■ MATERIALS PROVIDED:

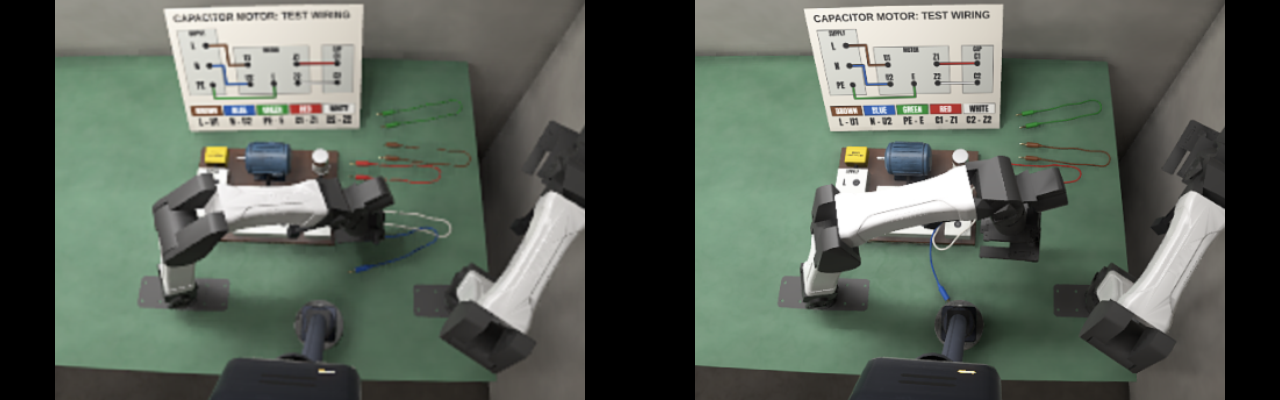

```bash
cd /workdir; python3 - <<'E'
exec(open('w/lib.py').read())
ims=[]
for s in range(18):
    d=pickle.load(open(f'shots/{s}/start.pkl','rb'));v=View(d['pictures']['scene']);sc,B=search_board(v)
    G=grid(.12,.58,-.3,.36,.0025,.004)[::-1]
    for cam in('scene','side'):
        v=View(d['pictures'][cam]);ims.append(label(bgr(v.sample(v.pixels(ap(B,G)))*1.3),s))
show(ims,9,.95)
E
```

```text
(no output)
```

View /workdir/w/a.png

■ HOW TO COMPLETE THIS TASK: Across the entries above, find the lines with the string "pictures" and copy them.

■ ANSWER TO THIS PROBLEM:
    d=pickle.load(open(f'shots/{s}/start.pkl','rb'));v=View(d['pictures']['scene']);sc,B=search_board(v)
        v=View(d['pictures'][cam]);ims.append(label(bgr(v.sample(v.pixels(ap(B,G)))*1.3),s))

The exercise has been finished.